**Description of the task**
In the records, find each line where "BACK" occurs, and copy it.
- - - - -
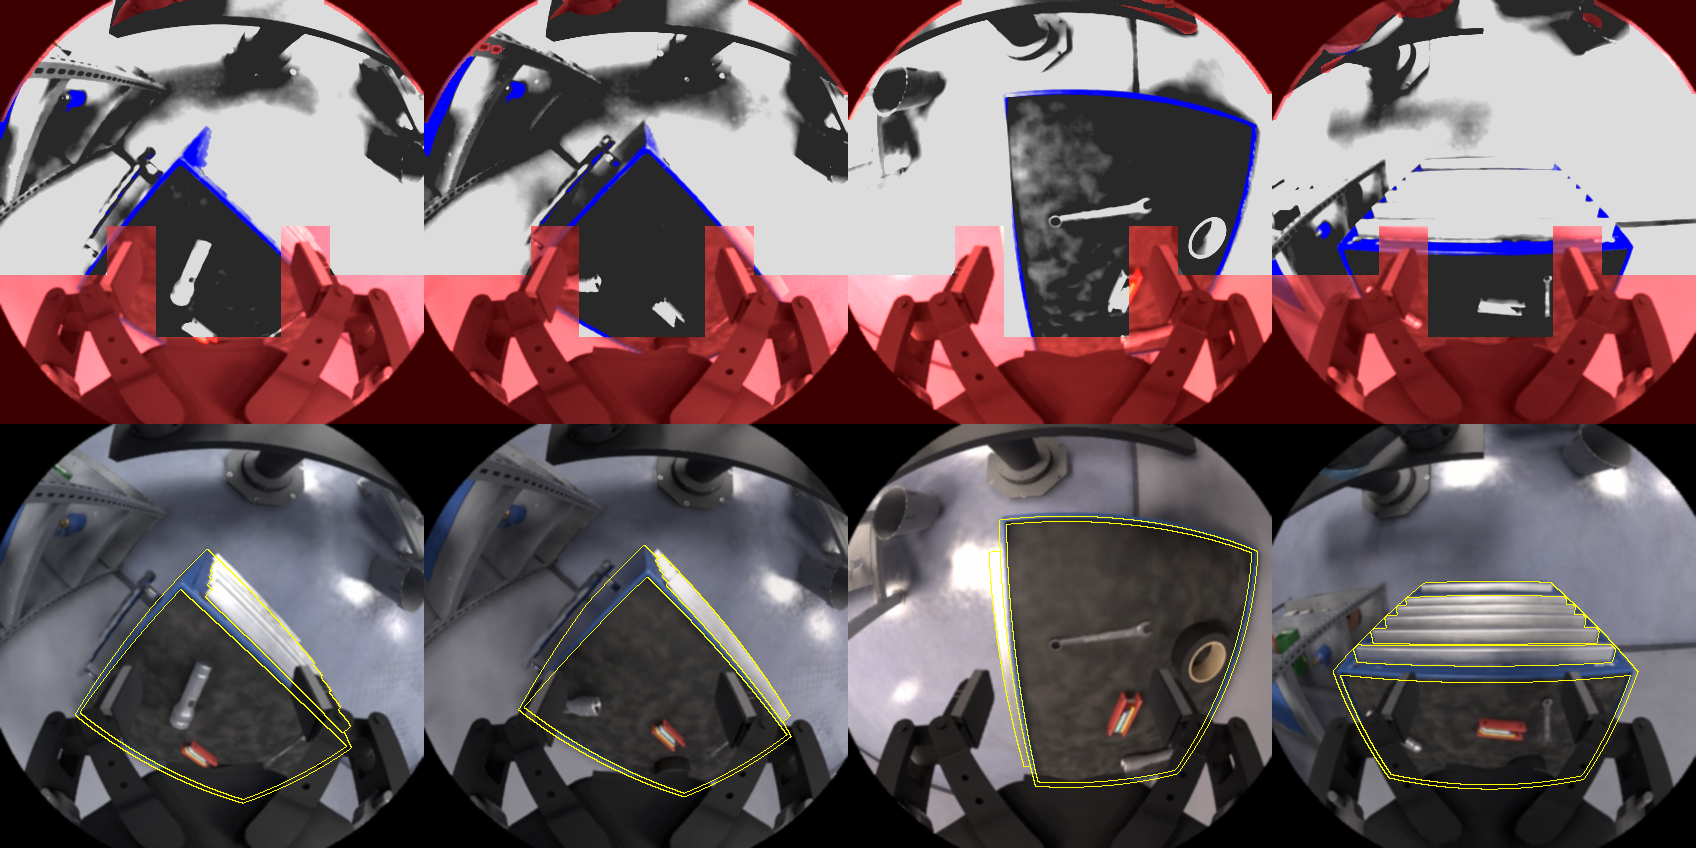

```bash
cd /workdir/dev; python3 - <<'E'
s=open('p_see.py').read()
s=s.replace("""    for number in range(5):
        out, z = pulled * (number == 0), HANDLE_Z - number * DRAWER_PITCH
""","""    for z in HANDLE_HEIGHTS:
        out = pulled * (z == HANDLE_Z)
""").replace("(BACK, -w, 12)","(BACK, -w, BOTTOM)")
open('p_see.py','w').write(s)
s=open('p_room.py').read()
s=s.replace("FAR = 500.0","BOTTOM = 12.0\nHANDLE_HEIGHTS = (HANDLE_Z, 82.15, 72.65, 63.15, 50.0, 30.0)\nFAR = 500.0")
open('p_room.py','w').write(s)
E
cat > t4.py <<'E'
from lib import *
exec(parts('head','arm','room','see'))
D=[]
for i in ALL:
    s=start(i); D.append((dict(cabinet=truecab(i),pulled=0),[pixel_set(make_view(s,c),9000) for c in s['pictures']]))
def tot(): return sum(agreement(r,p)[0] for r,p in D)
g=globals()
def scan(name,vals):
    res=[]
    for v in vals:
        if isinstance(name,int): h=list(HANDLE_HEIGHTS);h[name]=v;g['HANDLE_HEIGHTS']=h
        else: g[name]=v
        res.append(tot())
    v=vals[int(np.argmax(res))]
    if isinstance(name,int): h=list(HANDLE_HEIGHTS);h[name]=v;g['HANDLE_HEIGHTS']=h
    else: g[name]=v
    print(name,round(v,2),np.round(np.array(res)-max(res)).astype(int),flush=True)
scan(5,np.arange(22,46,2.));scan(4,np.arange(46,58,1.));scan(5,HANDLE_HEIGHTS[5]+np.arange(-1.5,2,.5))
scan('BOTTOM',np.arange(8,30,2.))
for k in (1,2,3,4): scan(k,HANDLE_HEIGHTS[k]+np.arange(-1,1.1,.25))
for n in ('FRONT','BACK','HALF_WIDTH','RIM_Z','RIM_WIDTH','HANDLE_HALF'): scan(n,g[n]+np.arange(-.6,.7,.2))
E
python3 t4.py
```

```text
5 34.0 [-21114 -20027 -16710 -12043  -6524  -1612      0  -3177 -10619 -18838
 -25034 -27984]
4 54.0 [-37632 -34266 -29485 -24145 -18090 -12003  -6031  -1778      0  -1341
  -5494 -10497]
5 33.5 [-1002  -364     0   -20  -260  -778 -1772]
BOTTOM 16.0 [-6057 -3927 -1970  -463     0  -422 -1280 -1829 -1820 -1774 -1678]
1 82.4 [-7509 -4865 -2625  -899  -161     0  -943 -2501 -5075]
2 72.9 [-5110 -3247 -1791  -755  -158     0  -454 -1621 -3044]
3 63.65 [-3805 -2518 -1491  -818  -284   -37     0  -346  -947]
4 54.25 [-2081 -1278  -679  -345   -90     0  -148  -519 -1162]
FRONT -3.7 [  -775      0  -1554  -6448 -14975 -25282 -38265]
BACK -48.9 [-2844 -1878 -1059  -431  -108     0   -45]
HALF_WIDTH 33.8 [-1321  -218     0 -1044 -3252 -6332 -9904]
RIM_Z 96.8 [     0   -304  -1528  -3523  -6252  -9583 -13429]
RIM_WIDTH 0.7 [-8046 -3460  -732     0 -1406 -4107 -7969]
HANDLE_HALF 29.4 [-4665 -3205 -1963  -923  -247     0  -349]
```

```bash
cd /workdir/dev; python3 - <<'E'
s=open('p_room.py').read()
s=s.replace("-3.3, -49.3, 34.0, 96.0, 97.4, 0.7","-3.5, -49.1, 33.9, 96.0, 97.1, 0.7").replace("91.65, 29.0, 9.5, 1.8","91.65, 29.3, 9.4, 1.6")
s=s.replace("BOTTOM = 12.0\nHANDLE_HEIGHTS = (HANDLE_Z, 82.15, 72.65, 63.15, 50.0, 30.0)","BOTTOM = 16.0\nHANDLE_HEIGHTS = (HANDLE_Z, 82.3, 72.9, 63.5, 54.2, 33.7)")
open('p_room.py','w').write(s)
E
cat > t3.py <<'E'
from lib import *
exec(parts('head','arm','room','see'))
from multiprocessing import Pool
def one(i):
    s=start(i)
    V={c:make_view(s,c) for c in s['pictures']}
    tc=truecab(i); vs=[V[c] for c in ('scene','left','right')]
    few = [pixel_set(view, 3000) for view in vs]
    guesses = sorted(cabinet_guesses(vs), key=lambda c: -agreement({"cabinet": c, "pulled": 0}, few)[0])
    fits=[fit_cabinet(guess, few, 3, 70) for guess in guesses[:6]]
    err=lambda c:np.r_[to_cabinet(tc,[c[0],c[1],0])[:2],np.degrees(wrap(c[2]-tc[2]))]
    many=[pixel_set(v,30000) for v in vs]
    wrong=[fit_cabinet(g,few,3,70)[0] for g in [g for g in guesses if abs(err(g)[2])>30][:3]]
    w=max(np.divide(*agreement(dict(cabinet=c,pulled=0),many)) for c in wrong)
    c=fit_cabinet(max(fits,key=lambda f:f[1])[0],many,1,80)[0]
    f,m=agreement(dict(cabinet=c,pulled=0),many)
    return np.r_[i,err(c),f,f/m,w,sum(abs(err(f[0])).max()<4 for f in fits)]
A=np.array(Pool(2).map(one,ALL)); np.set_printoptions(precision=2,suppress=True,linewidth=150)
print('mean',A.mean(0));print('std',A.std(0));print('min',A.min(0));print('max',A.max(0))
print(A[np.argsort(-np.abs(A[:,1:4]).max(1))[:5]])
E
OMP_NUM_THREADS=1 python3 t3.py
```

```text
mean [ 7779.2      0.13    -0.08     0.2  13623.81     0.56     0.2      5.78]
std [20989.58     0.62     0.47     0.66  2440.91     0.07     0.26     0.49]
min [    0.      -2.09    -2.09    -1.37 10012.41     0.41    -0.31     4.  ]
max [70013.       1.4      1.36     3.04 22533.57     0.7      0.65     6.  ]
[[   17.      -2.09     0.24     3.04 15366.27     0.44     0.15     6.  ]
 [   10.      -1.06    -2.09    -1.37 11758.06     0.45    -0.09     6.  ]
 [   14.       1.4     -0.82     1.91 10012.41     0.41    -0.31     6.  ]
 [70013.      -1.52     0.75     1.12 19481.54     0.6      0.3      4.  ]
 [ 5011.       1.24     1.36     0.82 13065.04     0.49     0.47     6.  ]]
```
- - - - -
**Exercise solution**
""").replace("(BACK, -w, 12)","(BACK, -w, BOTTOM)")
for n in ('FRONT','BACK','HALF_WIDTH','RIM_Z','RIM_WIDTH','HANDLE_HALF'): scan(n,g[n]+np.arange(-.6,.7,.2))
BACK -48.9 [-2844 -1878 -1059  -431  -108     0   -45]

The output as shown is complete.